Closed Bug 396791 Opened 17 years ago Closed 17 years ago

CSS parser uses uninitialized memory

Categories

(Core :: CSS Parsing and Computation, defect)

defect
Not set
normal

Tracking

()

RESOLVED DUPLICATE of bug 389685

People

(Reporter: lcamtuf, Unassigned)

References

()

Details

Hello again,

This is a pretty interesting bug, actually, although I had no time to analyze it in great detail...

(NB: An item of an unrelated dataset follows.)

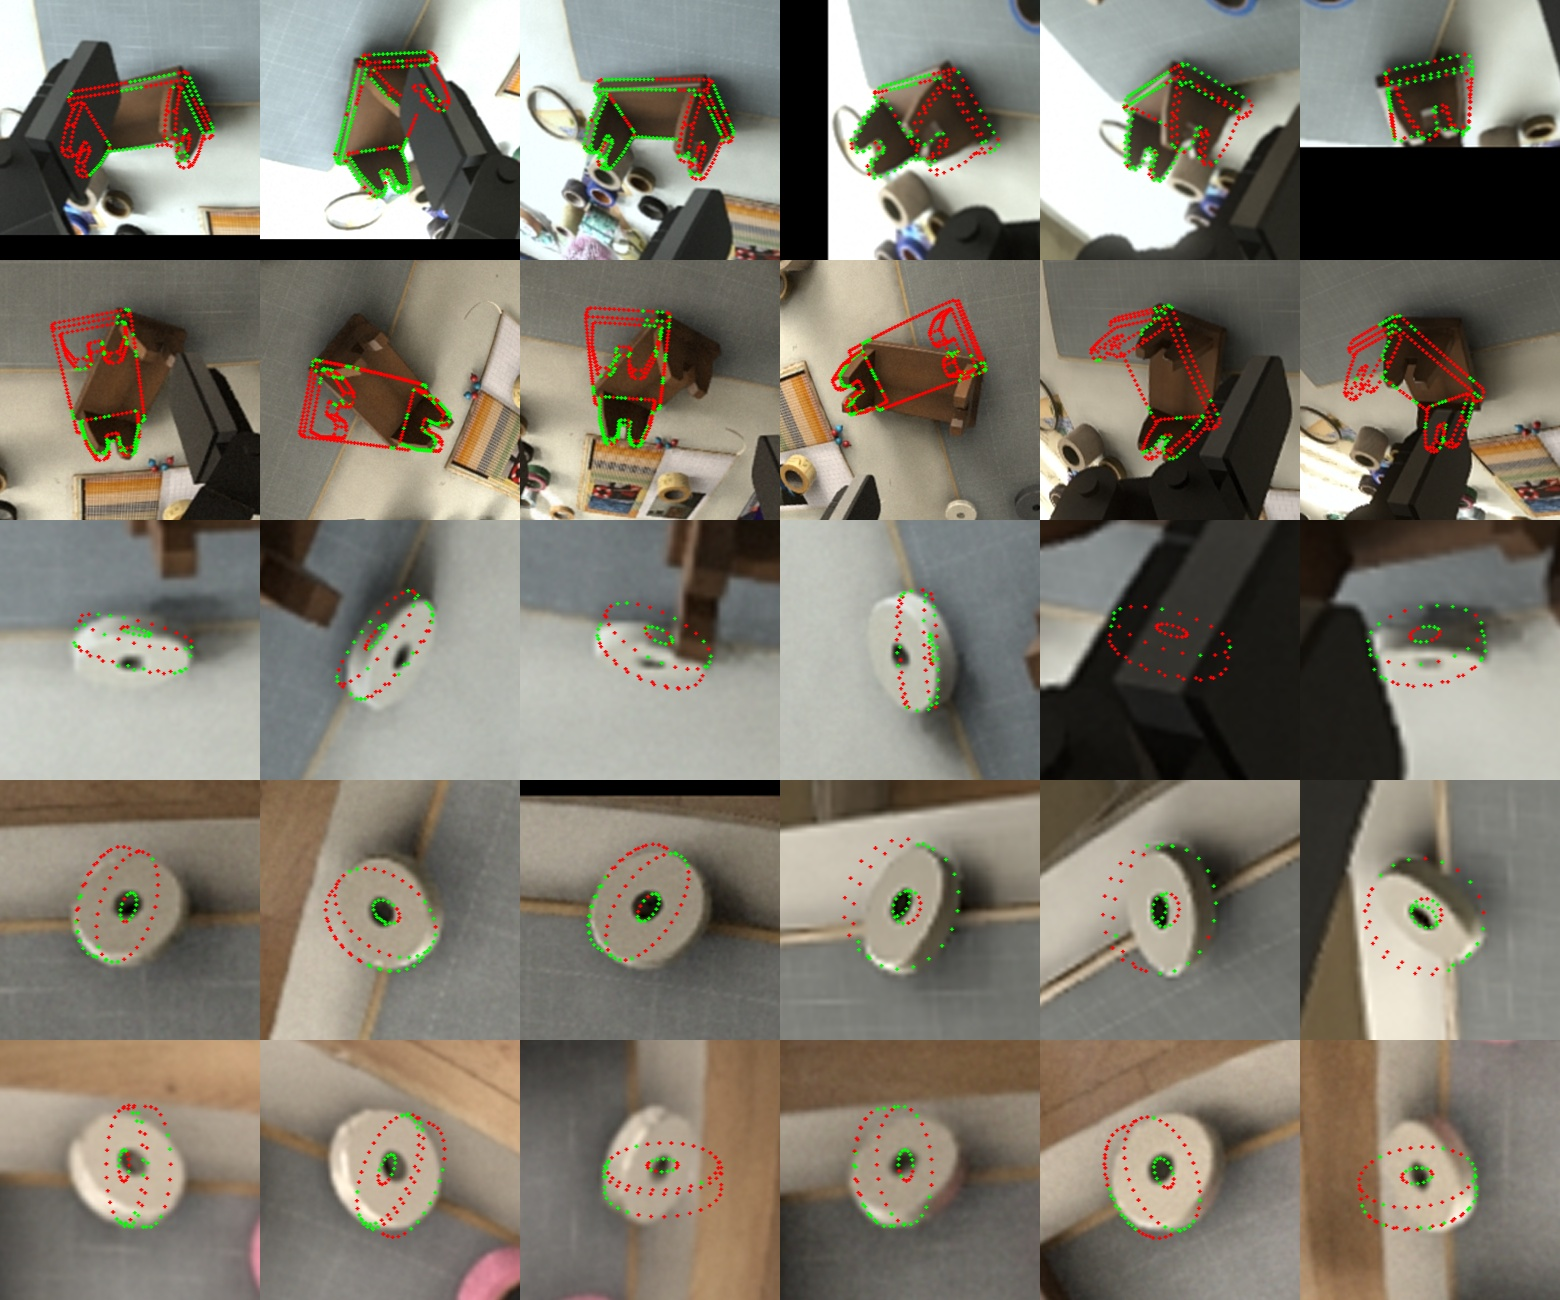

If STYLE="" parameter is encountered when parsing a tag (or just any other STYLE value that is semantically empty, that is consists of whitespaces and comments alone), Firefox CSS parser will apparently attempt to utilize the contents of a previous, already deallocated buffer and interpret this as a syntax element instead.

See bug URL for demo.

Using (and possibly freeing again) deallocated memory is obviously bad for security, and may easily lead to serious problems. 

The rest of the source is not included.